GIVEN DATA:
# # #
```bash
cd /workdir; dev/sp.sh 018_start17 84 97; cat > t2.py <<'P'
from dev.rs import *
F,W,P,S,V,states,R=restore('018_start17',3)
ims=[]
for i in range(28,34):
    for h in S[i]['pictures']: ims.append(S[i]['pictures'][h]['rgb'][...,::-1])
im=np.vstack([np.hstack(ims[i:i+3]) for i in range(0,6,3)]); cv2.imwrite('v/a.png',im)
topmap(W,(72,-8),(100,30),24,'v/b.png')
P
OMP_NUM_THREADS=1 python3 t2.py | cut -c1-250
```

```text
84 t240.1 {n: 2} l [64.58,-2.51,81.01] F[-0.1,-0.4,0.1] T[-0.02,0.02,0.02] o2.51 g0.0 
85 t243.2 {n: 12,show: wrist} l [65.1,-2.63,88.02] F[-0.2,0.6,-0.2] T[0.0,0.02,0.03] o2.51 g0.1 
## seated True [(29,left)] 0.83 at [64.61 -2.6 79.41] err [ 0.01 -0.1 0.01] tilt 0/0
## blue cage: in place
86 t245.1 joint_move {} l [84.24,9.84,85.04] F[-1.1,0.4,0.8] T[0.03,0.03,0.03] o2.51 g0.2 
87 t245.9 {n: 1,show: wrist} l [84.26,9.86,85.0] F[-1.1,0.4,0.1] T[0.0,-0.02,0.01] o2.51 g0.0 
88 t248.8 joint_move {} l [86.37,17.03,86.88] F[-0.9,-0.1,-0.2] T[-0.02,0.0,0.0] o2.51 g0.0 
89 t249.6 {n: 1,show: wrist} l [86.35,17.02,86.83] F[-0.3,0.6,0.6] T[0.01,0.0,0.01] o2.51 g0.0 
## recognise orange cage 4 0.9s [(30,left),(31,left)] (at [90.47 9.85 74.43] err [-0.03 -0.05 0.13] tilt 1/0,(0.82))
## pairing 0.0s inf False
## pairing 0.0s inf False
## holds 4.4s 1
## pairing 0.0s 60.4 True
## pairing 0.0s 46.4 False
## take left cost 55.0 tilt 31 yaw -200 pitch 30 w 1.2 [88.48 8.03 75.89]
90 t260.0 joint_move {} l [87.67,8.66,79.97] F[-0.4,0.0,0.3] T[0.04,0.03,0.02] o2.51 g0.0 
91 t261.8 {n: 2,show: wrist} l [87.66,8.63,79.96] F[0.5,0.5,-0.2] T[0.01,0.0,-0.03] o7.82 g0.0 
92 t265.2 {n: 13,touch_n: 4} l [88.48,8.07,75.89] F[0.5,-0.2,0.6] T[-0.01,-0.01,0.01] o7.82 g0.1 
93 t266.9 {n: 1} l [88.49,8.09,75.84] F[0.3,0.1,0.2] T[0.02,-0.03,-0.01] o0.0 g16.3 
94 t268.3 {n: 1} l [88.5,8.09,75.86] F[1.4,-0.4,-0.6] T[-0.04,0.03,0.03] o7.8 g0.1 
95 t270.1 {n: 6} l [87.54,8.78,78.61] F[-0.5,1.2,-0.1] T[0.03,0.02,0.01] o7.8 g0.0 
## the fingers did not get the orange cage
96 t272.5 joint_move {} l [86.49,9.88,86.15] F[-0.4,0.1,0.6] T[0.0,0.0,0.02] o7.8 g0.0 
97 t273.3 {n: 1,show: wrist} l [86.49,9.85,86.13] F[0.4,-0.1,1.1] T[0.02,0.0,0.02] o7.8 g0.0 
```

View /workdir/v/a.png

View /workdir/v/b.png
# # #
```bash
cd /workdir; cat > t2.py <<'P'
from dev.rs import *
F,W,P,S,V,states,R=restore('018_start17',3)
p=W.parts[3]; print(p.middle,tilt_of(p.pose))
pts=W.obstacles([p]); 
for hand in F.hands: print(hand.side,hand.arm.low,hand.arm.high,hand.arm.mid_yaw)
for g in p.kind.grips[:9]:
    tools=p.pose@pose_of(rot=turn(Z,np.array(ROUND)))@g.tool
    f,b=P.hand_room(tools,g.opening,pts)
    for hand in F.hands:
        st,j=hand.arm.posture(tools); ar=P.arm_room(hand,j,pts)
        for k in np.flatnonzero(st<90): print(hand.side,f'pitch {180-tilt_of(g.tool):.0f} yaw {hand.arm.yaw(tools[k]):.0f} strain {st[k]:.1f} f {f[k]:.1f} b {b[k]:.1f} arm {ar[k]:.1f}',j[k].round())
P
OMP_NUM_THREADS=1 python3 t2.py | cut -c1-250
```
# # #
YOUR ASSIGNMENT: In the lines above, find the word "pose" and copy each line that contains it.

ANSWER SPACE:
p=W.parts[3]; print(p.middle,tilt_of(p.pose))
    tools=p.pose@pose_of(rot=turn(Z,np.array(ROUND)))@g.tool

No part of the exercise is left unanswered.